With COVID-19 what are the major and minor shifts you have seen and expect to see in the future? Has this accelerated certain startups and hindered others?
We see a mix of shifts that were well on their way that have been accelerated - digital health and remote labor being the most obvious examples - and others that have been showing disappointing growth or seemed a bit ‘wacko’ until the pandemic created a quick leap across the chasm from early adopters to mainstream - such as virtual event and avatar platforms. As a seed investor it's exhilarating to witness how dramatically certain consumer behaviors are changing right now and the explosive traction rightly positioned startups therefore can have.
From a VC portfolio perspective, any economic downturn comes with a mixed bag of tailwinds and headwinds. Overall we continue to be extremely bullish on early stage tech and believe that many outlier success companies will be built over the next couple of years, just like Airbnb, Uber and Shopify all took off during the 08-crisis. These companies also happen to be examples of a space where I see opportunity to double down right now; ‘the hustle economy’ platforms or infrastructure enabling people to generate extra or alternative income whether that’s by monetizing creative skills, passions or idle assets.
For any startups out there looking for pre seed and seed funding, what tips would you give them when pitching?
Be transparent about challenges and try to avoid marketing language or going into sales mode - you’re looking for a partnership, not to close a transaction.

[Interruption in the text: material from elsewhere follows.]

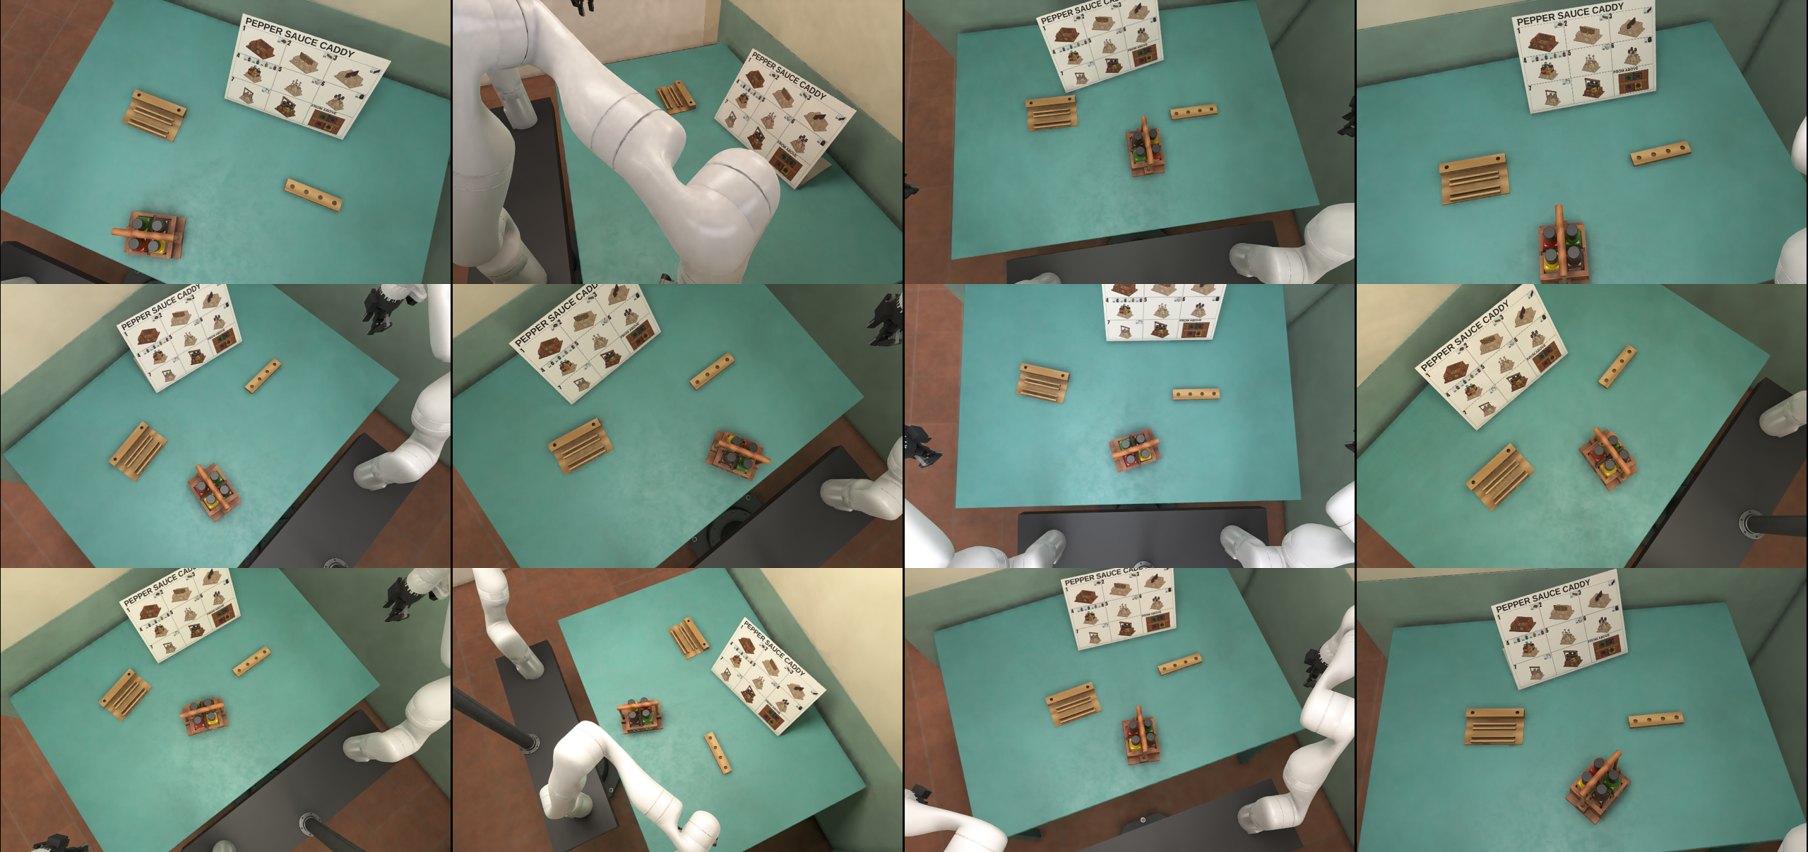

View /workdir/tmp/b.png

Boil down your elevator pitch to something that is so clear that it gets imprinted in the investor’s mind: how big the opportunity is, why now, and why you. After a good pitch, the person you’re pitching should be able to answer those questions about your startup for you with conviction.
What is your favourite book and why?
One of them is The Trillion Dollar Coach: The Leadership Playbook of Silicon Valley’s Bill Campbell. The emphasis is on empathetic leadership because business is all about people and, to quote the book, if you are ‘to care about people you have to care about people.’
Another one of my favorites is The Ride of a Lifetime, by longtime Disney CEO Bob Iger - not only do I like for my business literature to come with a bit of Fairytale-vibes, but Bob is one of the most legendary leaders in media and I found the reflective recollections of the Pixar, Marvel, Lucas Film, and 20th Century Fox acquisitions particularly fascinating.
What is a quote that you live by in business and or life?
Optimise for happiness, and other things you seek in life tend to follow.
I find that when I put myself in a good and happy headspace, my work output, health, and other aspects of my personal life all tend to “move to the next level” without too much strain. Paradoxically, I used to believe in the no-pain-no-gain saying but don’t anymore.